A red pixel in the snow: How AI solved the mystery of a missing mountaineer

Vedrana Simičević
News imageGetty Images Snow covering the rocky slopes of Monviso in the Italian alps (Credit: Getty Images)Getty Images
(Credit: Getty Images)

Scouring remote areas for missing walkers and climbers can take rescuers weeks and sometimes months. AI can do the job in a matter of hours in some cases – and potentially save lives.

Racing against worsening weather, mountain rescue teams in the Italian region of Piemonte were facing a puzzle. An experienced Italian climber and orthopaedic surgeon Nicola Ivaldo had gone missing. The 66-year-old had failed to show up show up at work on Monday and an alarm was raised.

Ivaldo had set out alone one Sunday in September 2024. Unfortunately, he hadn’t shared details of where he was headed with friends or family. The only clue to his whereabouts was the car that rescuers had found parked at the village of Castello di Pontechianale, in the Valle Varaita. From there, rescuers speculated, Ivaldo had probably gone to climb one of the two most prominent peaks of the Cottian alps – the jagged 3,841m-high (12,602ft) Monviso or its neighbour Visolotto, at 3,348m (10,984ft). This matched the last signal from his mobile phone, traced roughly in this area.

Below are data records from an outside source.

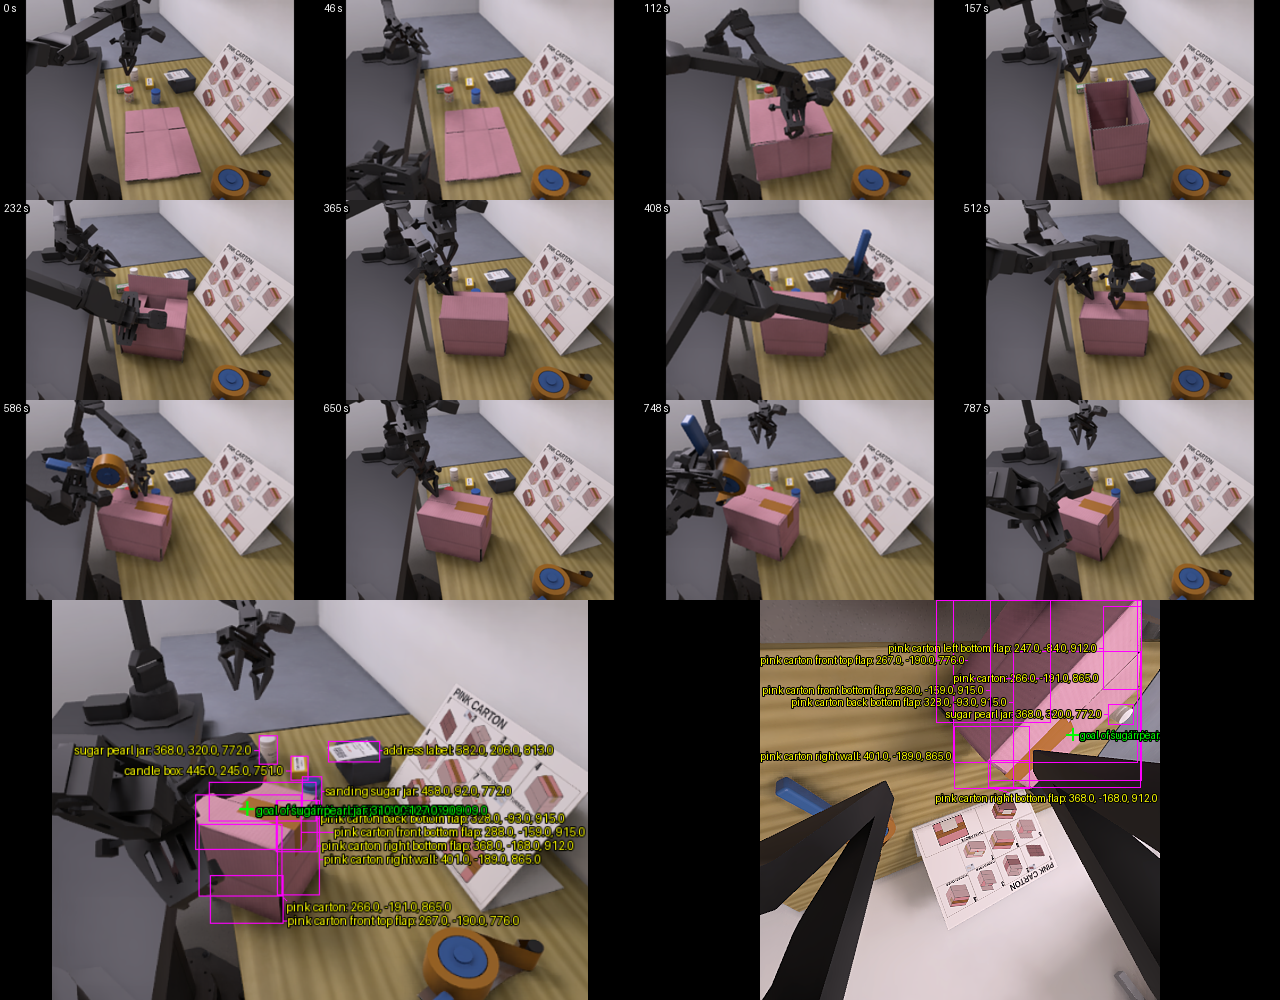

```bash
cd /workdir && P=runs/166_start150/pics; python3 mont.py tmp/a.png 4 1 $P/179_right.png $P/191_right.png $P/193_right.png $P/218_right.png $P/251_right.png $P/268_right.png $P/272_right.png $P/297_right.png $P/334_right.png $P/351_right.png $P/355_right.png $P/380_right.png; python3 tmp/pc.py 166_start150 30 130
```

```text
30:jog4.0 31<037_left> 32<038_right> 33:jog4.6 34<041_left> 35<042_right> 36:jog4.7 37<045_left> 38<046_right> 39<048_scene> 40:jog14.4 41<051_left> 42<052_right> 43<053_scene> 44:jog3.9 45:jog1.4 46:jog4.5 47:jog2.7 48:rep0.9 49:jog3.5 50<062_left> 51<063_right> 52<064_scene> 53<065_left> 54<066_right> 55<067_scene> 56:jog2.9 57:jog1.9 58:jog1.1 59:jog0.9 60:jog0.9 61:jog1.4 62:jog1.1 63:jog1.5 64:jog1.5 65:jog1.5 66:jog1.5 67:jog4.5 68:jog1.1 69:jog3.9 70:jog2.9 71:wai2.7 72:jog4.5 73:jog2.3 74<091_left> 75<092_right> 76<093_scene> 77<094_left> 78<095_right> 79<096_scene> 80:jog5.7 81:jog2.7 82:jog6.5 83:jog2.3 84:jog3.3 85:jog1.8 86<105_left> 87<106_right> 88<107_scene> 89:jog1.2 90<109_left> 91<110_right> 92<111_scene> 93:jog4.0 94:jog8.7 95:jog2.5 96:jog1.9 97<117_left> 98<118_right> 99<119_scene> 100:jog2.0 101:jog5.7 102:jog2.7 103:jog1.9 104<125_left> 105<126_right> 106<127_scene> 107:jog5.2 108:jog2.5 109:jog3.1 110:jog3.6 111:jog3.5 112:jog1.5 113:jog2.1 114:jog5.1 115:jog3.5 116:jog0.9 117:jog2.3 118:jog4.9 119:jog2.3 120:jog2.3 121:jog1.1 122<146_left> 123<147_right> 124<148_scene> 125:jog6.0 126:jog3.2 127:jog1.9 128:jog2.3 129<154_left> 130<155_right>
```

But this left the search and rescue teams with an enormous area to scour – the vast, rocky faces of each mountain have a number of routes leading to the summits from different sides. The whole area is criss-crossed by hundreds of miles of trails, explains Simone Bobbio, a spokesperson for the Mountain and Speleological Rescue Service of Piemonte.

The day Ivaldo went missing, excellent weather had attracted crowds on the most popular routes. No one had reported seeing him on the well-travelled paths. It meant that Ivaldo, a well-trained mountaineer, had probably gone to one of the more remote parts of the mountains.

More than fifty rescuers searched the area on foot for nearly a week, while a helicopter flew multiple sorties in the hope of spotting him from the air. By the time the early snow arrived in late September, any hope of finding him alive had faded and they aborted the search.

In July 2025, however, the search for Ivaldo's body resumed after the snow had largely melted from steep mountain gullies, or couloirs.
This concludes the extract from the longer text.